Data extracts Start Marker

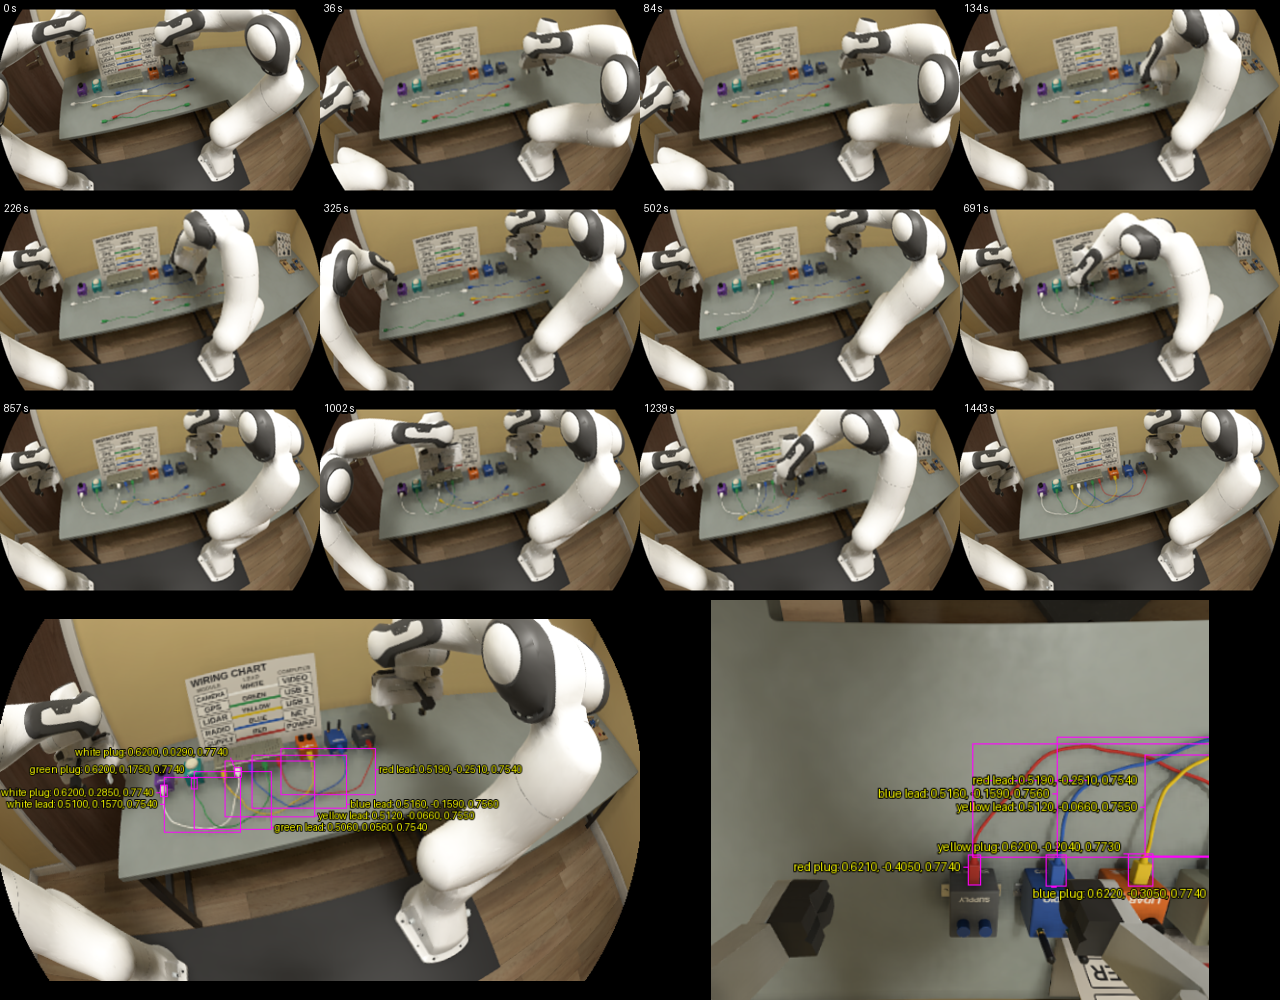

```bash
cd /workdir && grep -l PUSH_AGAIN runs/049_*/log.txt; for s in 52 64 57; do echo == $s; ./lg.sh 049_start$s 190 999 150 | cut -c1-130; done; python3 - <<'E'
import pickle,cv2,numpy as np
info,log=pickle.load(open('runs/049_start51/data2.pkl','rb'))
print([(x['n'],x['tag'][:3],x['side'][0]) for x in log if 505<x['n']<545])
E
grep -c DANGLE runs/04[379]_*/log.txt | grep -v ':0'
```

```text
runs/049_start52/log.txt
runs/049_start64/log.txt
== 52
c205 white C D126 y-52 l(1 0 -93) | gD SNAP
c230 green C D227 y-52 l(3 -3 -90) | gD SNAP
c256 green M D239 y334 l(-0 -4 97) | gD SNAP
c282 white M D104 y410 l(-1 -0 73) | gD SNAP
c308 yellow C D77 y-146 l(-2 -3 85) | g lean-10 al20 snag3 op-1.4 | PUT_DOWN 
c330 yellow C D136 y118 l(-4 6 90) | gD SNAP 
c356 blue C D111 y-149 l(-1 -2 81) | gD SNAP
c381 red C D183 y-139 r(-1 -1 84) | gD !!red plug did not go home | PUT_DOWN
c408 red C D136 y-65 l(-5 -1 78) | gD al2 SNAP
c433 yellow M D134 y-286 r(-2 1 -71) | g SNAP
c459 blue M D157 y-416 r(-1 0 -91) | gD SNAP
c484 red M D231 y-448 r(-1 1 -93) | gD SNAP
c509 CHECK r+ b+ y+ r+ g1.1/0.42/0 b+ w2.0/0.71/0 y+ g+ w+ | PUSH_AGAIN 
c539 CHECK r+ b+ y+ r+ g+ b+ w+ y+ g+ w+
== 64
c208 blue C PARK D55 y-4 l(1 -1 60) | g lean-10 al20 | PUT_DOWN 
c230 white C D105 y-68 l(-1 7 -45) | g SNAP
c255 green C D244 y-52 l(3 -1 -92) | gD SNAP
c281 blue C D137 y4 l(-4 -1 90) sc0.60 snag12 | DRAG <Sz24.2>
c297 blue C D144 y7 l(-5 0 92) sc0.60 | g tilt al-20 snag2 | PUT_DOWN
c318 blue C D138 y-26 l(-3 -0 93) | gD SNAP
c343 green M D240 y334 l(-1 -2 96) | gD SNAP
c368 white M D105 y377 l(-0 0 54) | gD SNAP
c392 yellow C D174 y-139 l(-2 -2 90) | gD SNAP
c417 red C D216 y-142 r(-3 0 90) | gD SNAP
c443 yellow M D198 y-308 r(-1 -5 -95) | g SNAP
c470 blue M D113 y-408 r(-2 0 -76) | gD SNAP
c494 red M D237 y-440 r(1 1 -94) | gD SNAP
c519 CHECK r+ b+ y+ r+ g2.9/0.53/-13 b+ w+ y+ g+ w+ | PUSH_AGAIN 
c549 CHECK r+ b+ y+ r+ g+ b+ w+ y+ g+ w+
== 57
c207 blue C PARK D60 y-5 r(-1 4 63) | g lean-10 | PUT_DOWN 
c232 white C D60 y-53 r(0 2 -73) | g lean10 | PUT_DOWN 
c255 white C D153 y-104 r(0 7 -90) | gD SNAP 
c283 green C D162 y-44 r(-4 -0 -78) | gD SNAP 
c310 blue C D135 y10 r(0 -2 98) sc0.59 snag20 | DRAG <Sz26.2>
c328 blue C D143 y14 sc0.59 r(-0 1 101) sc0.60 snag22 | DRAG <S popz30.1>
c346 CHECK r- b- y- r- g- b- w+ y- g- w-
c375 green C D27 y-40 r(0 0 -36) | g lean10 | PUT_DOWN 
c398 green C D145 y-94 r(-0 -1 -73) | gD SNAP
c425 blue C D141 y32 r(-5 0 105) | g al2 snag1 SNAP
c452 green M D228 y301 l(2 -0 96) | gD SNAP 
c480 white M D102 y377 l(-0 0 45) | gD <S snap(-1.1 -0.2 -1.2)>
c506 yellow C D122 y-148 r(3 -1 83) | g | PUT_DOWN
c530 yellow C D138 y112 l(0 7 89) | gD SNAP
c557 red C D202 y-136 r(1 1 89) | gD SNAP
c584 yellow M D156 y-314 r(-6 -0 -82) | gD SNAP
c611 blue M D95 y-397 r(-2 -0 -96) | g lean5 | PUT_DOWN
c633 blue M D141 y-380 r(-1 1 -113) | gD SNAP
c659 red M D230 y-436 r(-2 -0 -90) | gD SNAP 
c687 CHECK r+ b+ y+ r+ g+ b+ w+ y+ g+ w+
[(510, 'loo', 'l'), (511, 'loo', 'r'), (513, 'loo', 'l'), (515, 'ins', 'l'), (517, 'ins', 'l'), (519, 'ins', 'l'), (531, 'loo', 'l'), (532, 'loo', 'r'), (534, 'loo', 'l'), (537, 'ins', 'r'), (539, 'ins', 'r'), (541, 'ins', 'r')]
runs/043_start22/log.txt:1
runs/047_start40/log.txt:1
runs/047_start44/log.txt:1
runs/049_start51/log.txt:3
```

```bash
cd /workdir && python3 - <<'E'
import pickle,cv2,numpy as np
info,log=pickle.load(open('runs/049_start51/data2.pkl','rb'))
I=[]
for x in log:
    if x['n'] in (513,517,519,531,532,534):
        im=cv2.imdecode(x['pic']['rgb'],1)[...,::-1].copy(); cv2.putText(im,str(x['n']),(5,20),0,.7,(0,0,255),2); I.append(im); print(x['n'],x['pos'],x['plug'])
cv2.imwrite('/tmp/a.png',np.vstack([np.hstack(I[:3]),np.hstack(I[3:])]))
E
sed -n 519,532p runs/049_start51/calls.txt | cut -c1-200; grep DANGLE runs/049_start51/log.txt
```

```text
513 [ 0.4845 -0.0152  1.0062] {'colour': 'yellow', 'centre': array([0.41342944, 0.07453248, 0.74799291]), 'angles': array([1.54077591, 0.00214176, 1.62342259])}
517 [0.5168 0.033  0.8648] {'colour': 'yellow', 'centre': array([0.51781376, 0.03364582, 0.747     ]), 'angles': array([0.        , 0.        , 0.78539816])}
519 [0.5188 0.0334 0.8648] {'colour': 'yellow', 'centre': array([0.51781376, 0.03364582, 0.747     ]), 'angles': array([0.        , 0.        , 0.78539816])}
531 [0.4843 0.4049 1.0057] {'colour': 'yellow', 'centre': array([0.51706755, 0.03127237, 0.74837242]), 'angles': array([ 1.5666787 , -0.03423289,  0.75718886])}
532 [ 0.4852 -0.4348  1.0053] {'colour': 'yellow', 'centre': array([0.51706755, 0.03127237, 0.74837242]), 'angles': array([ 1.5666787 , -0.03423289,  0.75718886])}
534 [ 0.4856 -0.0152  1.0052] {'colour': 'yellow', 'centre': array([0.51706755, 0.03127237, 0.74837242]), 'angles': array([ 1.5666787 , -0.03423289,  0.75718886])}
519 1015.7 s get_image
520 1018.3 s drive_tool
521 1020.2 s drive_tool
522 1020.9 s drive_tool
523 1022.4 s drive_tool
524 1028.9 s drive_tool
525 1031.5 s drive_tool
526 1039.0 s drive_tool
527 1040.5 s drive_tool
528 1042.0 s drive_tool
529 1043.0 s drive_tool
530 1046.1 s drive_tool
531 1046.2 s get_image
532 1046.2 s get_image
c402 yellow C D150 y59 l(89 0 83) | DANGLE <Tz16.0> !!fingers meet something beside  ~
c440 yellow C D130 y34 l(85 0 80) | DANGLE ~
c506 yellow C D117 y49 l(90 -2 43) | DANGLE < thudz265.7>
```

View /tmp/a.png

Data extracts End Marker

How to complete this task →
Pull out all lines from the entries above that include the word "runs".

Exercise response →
cd /workdir && grep -l PUSH_AGAIN runs/049_*/log.txt; for s in 52 64 57; do echo == $s; ./lg.sh 049_start$s 190 999 150 | cut -c1-130; done; python3 - <<'E'
info,log=pickle.load(open('runs/049_start51/data2.pkl','rb'))
grep -c DANGLE runs/04[379]_*/log.txt | grep -v ':0'
runs/049_start52/log.txt
runs/049_start64/log.txt
runs/043_start22/log.txt:1
runs/047_start40/log.txt:1
runs/047_start44/log.txt:1
runs/049_start51/log.txt:3
info,log=pickle.load(open('runs/049_start51/data2.pkl','rb'))
sed -n 519,532p runs/049_start51/calls.txt | cut -c1-200; grep DANGLE runs/049_start51/log.txt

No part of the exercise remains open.